8. Curcumin Inhibits Proliferation of Epstein–Barr Virus-Associated Human Nasopharyngeal Carcinoma Cells by Inhibiting EBV Nuclear Antigen 1 Expression 2019 https://www.ncbi.nlm.nih.gov/pmc/articles/PMC6800953/

This investigation aims to study the effect of curcumin on the proliferation, cycle arrest, and apoptosis of Epstein–Barr virus- (EBV-) positive nasopharyngeal carcinoma (NPC) cells. EBV+ NPC cells were subjected to curcumin treatment. The cell viability was evaluated with the CCK-8. Cell cycle and apoptosis were analyzed by flow cytometry analysis. Expression (protein and mRNA) levels were detected with western blotting and quantitative real-time PCR, respectively. Curcumin efficiently reduced the viability of EBV+ NPC cells. Curcumin induced the cycle arrest of the HONE1 and HK1-EBV cells positive for EBV. Moreover, curcumin treatment promoted the NPC cell apoptosis, via the mitochondria- and death receptor-mediated pathways. Furthermore, curcumin decreased the expression of EBNA1 in the HONE1 and HK1-EBV cells and inhibited the transcriptional level of EBNA1 in the HeLa cells. Curcumin induced EBNA1 degradation via the proteasome-ubiquitin pathway. In addition, curcumin inhibited the proliferation of HONE1 and HK1-EBV cells positive for EBV, probably by decreasing the expression level of EBNA1. In both the HONE1 and HK1-EBV cells, curcumin inhibited the EBV latent and lytic replication. Curcumin could reduce the EBNA1 expression and exert antitumor effects against NPC in vitro.

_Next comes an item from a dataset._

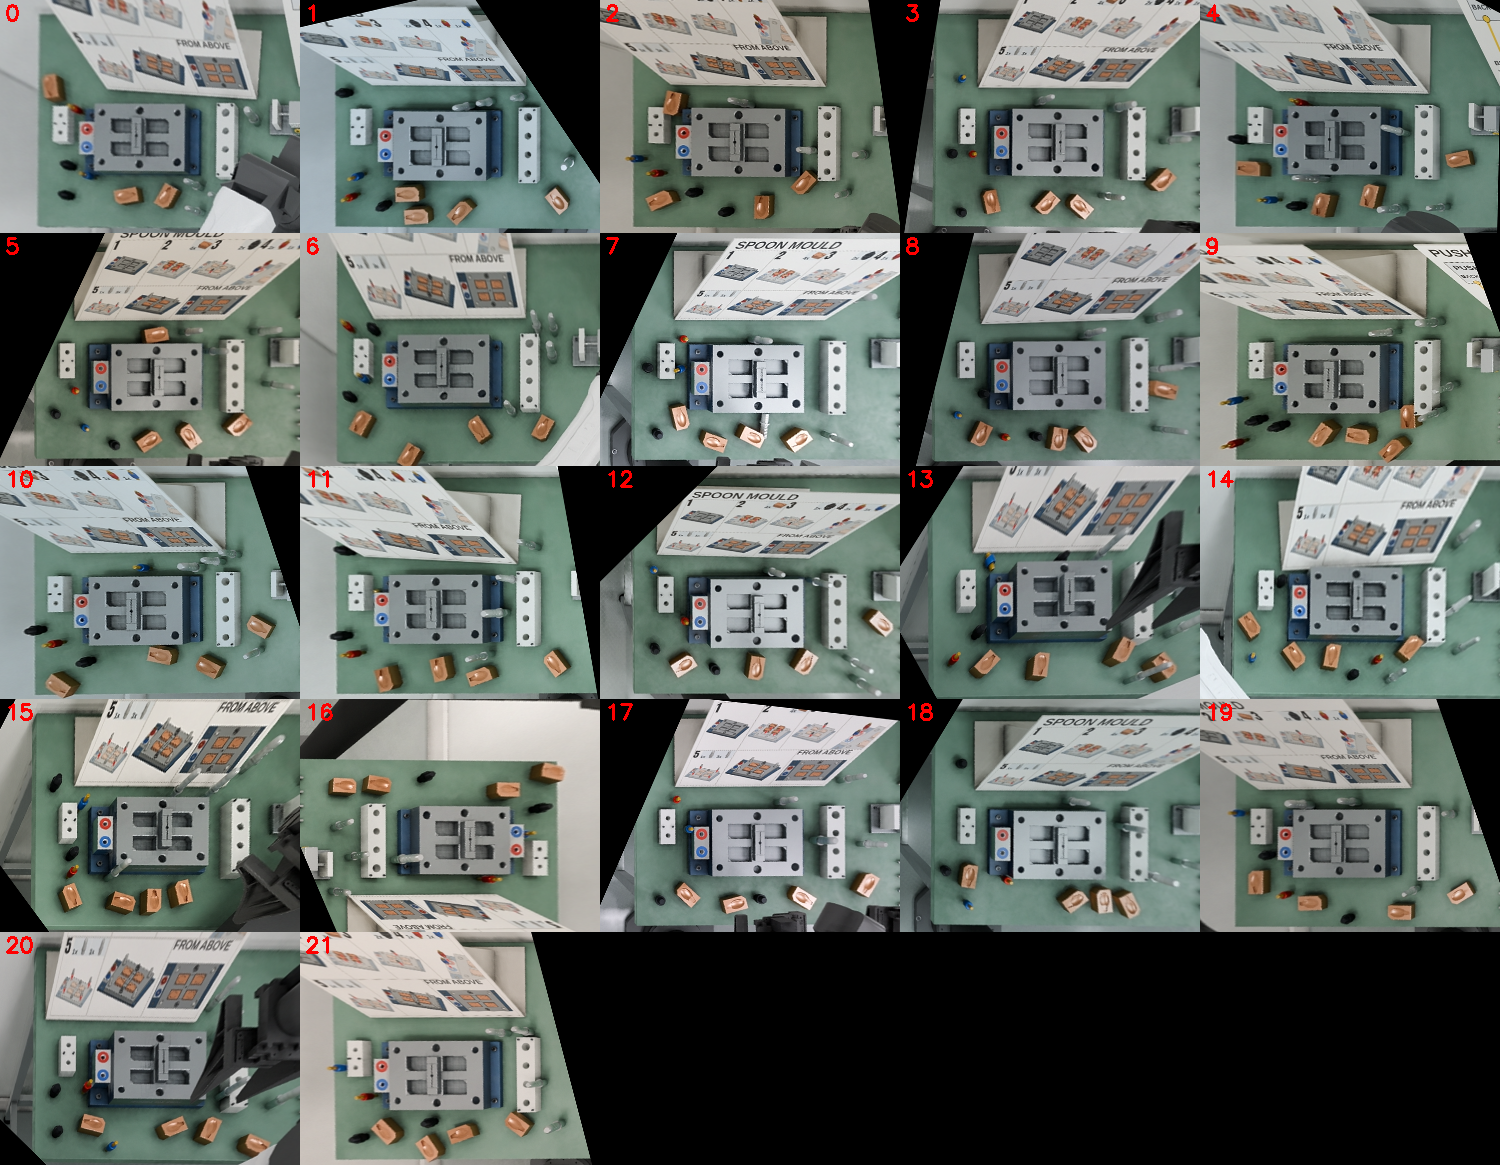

9. Mechanisms Underlying Curcumin-Induced Neuroprotection in Cerebral Ischemia 2022 https://www.ncbi.nlm.nih.gov/pmc/articles/PMC9090137/

Ischemic stroke is the leading cause of death and disability worldwide, and restoring the blood flow to ischemic brain tissues is currently the main therapeutic strategy. However, reperfusion after brain ischemia leads to excessive reactive oxygen species production, inflammatory cell recruitment, the release of inflammatory mediators, cell death, mitochondrial dysfunction, endoplasmic reticulum stress, and blood–brain barrier damage; these pathological mechanisms will further aggravate brain tissue injury, ultimately affecting the recovery of neurological functions. It has attracted the attention of researchers to develop drugs with multitarget intervention effects for individuals with cerebral ischemia. A large number of studies have established that curcumin plays a significant neuroprotective role in cerebral ischemia via various mechanisms, including antioxidation, anti-inflammation, anti-apoptosis, protection of the blood–brain barrier, and restoration of mitochondrial function and structure, restoring cerebral circulation, reducing infarct volume, improving brain edema, promoting blood–brain barrier repair, and improving the neurological functions. Therefore, summarizing the results from the latest literature and identifying the potential mechanisms of action of curcumin in cerebral ischemia will serve as a basis and guidance for the clinical applications of curcumin in the future.